Comanche sets new Transatlantic Race record

Related articles, superyacht directory.

The 30.48 metre sailing yacht Comanche has set a new monohull race record after taking Monohull Line Honours in the 2022 RORC Transatlantic Race.

Skippered by Mitch Booth, Comanche and its crew completed the 3,000 nautical mile race from Lanzarote to Grenada in seven days, 22 hours, 1 minute and 4 seconds (that's two days quicker than the previous record holder).

Constructed in carbon fibre by American builder Hodgdon to a design by VPLP/Verdier Maxi, the yacht was delivered in 2014 after being commissioned by software mogul Jim Clark.

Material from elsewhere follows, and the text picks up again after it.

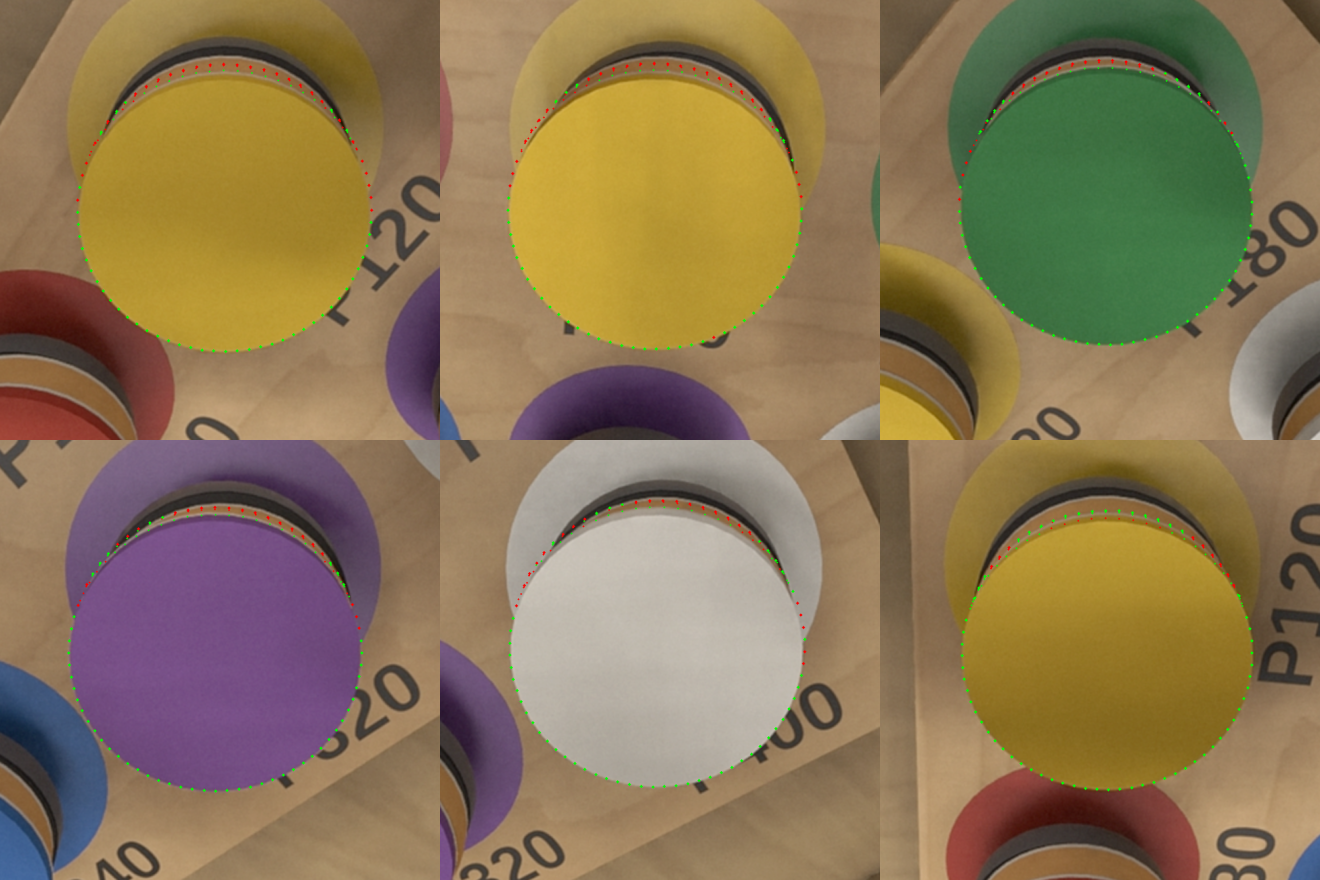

This is not the first time Comanche has tasted success – since its launch the yacht has set several speed records, most notably sailing from New York’s Ambrose Lighthouse to the UK’s Lizard Point in five and a half days in 2016.

The sailing yacht also finished in second place during the 2014 Sydney Hobart race and broke a 24-hour record in the 2015 Transatlantic Race after covering 618 nautical miles in one day.

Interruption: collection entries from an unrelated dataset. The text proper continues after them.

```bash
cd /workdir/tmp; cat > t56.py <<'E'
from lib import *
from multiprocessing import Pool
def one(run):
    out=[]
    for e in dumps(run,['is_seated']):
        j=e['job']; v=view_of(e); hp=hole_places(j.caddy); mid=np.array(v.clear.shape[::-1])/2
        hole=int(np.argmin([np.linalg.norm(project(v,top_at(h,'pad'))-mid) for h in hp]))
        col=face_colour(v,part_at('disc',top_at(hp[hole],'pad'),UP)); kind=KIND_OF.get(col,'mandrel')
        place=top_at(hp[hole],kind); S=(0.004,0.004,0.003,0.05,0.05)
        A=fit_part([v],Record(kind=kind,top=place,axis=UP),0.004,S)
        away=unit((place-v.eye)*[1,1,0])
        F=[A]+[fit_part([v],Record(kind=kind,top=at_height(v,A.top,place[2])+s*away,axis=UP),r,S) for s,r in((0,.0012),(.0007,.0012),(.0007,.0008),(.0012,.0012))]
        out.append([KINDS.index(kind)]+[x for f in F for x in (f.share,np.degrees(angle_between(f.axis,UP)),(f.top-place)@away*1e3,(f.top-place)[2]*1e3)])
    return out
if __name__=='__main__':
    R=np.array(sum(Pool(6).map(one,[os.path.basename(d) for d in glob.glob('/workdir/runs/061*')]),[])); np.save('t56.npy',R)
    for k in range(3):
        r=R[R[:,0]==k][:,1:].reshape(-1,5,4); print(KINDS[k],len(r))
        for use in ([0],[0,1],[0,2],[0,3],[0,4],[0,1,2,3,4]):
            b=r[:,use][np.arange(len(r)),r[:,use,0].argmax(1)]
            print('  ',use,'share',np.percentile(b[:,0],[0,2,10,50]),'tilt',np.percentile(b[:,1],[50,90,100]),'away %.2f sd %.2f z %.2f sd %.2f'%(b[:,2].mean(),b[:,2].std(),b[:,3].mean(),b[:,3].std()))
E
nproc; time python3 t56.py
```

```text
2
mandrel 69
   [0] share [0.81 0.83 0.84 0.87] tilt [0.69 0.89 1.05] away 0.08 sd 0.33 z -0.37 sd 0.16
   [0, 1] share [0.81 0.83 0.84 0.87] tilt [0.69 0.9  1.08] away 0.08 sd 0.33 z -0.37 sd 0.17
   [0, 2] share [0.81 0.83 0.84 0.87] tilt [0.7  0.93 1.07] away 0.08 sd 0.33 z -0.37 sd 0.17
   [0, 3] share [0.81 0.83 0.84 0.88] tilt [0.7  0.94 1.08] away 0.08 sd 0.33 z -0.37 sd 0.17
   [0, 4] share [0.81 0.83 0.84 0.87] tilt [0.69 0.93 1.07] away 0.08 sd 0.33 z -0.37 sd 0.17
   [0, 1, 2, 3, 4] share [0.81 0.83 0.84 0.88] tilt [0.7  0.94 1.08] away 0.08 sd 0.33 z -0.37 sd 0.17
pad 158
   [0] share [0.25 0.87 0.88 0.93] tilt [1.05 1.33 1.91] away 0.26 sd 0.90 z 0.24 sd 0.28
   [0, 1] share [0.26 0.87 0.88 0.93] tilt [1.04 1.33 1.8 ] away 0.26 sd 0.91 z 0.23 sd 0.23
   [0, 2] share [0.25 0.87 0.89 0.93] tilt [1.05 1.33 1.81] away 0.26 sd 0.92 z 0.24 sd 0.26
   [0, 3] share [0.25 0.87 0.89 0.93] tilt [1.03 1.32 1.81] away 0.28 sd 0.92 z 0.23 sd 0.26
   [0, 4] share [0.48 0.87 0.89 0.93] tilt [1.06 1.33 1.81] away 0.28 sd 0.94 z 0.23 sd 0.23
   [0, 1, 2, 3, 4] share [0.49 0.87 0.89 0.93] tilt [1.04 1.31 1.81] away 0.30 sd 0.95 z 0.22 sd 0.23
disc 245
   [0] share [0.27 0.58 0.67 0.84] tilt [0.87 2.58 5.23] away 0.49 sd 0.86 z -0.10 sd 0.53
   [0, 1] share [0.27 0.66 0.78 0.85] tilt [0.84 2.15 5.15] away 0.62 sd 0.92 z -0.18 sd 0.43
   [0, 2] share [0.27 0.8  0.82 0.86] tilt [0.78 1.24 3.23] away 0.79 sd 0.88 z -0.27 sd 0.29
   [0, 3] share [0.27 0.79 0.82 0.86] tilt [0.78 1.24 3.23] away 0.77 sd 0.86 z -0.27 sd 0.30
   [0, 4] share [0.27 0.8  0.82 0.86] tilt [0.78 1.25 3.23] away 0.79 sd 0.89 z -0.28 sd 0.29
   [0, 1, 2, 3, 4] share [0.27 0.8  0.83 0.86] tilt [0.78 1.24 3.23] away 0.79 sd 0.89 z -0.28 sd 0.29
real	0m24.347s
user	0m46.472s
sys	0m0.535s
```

Described as a “Laser dinghy or 49er morphed with rocket ship” by BOAT’ International's own Marilyn Mower , Comanche ’s defining feature is its comparatively wide 7.6 metre beam which helps save weight, in turn increasing its speed.

Other notable features include its rig which rises 47 metres above the water and a solid stainless steel keel.

Comanche is the largest yacht entered in the 2022 RORC Transatlantic Race and the team must now wait until the remaining competitors have crossed the finish line, to see if any of the 21 teams performing can eclipse their corrected time.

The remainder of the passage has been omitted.